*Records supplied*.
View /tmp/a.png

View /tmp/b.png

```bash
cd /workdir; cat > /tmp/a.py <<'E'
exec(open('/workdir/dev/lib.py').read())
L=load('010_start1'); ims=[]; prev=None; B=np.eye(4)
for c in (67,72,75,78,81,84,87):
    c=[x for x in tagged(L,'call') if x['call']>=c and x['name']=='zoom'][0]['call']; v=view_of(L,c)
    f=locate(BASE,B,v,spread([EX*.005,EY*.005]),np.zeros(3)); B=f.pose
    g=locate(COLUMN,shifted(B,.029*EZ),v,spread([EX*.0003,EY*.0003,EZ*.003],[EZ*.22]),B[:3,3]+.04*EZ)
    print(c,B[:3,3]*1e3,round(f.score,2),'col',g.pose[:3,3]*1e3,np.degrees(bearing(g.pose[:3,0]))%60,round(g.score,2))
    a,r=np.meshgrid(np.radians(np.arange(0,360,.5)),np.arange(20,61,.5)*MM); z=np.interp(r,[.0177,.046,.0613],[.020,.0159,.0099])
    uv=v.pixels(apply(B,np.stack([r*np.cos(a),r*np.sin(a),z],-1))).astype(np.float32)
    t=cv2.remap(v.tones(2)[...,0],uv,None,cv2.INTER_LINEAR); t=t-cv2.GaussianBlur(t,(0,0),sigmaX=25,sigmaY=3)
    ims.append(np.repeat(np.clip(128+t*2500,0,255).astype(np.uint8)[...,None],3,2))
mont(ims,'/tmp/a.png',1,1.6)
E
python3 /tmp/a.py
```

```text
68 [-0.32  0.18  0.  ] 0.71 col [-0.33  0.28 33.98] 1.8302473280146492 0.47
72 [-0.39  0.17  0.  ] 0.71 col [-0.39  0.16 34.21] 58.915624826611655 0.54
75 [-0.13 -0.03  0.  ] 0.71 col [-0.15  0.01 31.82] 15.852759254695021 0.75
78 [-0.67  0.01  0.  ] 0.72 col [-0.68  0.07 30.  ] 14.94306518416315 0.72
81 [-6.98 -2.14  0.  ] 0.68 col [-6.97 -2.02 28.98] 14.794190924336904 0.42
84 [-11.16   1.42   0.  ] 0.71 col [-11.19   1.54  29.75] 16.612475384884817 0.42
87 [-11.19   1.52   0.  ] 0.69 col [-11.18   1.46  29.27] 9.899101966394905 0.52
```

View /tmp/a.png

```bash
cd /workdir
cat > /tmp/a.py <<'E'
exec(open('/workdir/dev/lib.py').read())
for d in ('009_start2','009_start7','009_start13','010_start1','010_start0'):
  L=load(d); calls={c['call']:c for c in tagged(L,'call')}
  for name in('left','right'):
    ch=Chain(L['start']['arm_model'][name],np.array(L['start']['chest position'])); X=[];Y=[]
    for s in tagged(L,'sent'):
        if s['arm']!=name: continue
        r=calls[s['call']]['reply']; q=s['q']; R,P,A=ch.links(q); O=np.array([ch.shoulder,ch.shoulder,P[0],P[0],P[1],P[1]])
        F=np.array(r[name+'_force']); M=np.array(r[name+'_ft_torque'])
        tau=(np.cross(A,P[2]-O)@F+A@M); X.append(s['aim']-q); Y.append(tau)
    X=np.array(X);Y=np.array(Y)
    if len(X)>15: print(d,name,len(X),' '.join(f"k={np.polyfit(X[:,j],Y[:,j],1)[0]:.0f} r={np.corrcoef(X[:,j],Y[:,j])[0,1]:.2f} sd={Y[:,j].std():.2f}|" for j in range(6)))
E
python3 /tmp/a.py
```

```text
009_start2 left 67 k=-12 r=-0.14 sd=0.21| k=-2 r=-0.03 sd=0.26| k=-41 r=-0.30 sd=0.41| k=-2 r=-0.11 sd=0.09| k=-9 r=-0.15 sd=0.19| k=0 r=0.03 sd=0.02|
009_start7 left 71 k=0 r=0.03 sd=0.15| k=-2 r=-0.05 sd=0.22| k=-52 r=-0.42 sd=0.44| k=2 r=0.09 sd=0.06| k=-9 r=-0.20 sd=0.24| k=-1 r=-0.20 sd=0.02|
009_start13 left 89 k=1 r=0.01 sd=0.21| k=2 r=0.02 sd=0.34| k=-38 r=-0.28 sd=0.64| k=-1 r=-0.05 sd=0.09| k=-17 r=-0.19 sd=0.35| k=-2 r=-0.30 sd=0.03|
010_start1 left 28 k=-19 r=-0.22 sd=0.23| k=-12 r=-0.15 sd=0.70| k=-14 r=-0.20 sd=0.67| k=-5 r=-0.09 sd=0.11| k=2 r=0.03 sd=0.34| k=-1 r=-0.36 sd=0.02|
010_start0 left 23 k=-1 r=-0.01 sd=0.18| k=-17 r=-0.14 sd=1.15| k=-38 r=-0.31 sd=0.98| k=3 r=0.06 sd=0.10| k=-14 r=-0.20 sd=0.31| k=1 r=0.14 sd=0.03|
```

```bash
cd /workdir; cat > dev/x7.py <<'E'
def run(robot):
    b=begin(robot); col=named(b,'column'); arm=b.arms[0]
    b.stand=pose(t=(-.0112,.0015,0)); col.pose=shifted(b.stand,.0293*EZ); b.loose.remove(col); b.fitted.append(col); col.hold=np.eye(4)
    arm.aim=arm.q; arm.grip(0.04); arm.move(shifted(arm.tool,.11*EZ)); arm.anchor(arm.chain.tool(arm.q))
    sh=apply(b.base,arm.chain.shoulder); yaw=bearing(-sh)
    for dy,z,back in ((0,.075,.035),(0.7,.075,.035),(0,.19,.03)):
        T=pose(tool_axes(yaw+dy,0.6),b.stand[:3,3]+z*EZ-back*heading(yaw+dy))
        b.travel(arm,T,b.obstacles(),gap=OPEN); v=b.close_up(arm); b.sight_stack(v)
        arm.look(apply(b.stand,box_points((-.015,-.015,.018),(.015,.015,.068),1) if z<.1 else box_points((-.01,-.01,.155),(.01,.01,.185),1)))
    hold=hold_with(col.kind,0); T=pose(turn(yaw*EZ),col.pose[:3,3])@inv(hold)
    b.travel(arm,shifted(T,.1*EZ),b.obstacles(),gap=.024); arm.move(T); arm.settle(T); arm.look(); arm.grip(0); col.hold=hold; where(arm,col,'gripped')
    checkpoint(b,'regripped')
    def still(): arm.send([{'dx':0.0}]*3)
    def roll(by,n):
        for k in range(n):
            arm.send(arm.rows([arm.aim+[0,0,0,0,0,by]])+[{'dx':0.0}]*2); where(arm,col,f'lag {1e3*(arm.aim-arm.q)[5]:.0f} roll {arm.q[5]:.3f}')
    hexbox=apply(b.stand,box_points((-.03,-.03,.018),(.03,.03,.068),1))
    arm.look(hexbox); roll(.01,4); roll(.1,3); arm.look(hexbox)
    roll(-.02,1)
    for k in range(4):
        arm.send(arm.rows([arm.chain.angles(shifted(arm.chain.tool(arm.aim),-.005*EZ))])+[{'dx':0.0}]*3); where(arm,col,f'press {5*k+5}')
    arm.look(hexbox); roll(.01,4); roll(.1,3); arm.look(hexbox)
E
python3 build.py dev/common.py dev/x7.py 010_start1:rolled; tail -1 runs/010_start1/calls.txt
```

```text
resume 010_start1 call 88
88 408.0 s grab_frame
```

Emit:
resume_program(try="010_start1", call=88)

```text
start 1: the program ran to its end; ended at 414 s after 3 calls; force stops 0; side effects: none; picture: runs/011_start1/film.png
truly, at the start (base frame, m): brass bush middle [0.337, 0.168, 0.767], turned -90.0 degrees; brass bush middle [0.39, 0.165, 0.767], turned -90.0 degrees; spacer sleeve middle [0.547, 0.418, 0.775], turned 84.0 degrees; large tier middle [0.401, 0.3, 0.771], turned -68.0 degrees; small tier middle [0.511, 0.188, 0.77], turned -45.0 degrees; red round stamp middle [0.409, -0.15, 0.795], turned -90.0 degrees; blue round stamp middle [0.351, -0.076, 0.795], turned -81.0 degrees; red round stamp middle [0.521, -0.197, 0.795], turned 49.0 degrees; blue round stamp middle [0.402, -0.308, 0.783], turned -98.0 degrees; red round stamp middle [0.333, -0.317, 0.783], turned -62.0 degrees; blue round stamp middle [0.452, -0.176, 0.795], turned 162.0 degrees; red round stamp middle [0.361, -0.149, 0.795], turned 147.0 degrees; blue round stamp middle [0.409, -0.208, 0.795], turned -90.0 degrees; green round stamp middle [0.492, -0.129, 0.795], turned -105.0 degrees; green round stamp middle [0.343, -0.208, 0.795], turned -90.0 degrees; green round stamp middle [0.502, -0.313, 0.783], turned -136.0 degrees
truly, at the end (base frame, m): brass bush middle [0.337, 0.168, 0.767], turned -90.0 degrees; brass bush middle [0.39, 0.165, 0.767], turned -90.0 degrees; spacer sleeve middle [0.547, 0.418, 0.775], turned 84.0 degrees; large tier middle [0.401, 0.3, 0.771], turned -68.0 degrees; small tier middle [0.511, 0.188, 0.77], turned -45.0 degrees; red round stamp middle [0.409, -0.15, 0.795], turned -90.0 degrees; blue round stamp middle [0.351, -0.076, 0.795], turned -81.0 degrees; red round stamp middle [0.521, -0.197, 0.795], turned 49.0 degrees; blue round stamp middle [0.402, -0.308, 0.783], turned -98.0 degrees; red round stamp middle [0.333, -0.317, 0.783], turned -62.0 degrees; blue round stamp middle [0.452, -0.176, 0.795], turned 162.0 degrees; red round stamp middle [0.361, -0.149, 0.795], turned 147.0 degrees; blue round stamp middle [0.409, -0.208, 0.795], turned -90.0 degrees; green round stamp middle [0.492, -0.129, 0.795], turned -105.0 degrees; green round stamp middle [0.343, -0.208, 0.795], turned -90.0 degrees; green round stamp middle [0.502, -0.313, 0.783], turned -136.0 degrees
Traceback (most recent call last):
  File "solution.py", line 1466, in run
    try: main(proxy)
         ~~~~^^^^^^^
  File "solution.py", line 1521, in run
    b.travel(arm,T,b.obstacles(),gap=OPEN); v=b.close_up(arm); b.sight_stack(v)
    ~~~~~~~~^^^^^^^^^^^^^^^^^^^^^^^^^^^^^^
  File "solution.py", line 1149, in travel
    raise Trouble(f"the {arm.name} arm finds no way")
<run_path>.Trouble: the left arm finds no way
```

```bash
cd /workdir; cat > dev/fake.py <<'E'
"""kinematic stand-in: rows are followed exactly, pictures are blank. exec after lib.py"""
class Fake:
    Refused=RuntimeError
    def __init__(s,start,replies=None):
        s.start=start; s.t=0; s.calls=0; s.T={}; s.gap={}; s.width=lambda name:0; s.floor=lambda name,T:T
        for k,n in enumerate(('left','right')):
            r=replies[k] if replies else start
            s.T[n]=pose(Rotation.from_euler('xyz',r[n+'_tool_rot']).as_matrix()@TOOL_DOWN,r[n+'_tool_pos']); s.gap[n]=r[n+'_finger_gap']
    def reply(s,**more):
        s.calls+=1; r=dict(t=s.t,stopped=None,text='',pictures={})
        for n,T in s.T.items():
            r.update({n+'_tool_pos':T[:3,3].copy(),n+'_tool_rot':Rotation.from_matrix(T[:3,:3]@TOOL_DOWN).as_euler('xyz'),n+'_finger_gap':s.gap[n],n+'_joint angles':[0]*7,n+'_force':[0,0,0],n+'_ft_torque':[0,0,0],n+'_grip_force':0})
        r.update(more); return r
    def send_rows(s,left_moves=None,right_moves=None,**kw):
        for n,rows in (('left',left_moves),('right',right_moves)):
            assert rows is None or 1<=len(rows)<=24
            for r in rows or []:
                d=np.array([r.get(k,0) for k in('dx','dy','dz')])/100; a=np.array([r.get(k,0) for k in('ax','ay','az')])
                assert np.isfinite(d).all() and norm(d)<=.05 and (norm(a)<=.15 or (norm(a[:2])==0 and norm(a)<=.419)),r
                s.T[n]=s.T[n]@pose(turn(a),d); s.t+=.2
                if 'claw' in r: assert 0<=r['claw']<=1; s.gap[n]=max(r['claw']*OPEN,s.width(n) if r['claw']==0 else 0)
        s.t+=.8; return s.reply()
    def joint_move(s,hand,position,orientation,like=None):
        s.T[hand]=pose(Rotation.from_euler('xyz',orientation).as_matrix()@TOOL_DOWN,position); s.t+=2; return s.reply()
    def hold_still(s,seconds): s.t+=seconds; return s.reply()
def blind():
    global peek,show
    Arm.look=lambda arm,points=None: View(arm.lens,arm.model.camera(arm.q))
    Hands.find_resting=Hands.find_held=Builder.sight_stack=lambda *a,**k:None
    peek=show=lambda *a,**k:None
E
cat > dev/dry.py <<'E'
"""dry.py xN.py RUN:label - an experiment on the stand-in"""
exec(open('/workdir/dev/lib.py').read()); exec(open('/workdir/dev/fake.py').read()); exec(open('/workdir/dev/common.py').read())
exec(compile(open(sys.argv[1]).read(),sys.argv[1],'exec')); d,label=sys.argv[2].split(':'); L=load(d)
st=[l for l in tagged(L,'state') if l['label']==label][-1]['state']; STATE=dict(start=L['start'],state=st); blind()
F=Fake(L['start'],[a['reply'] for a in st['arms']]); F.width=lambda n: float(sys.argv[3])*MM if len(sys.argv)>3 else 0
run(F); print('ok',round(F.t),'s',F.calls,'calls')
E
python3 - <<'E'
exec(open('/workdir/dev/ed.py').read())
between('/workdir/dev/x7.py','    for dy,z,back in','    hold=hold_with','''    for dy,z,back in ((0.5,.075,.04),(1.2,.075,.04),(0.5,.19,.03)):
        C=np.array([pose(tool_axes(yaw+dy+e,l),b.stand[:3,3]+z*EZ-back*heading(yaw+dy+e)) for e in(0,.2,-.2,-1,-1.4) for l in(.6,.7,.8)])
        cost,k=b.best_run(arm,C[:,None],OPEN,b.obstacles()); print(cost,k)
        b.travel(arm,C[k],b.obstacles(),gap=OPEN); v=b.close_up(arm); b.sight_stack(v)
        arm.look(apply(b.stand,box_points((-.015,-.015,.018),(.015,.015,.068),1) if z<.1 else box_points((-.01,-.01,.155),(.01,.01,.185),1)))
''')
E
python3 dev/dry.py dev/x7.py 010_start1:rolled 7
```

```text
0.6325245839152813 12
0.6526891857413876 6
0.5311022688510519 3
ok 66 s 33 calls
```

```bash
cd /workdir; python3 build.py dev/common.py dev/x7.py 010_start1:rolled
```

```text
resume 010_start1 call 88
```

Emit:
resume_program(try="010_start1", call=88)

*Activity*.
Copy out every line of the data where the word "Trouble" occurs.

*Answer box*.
    raise Trouble(f"the {arm.name} arm finds no way")
<run_path>.Trouble: the left arm finds no way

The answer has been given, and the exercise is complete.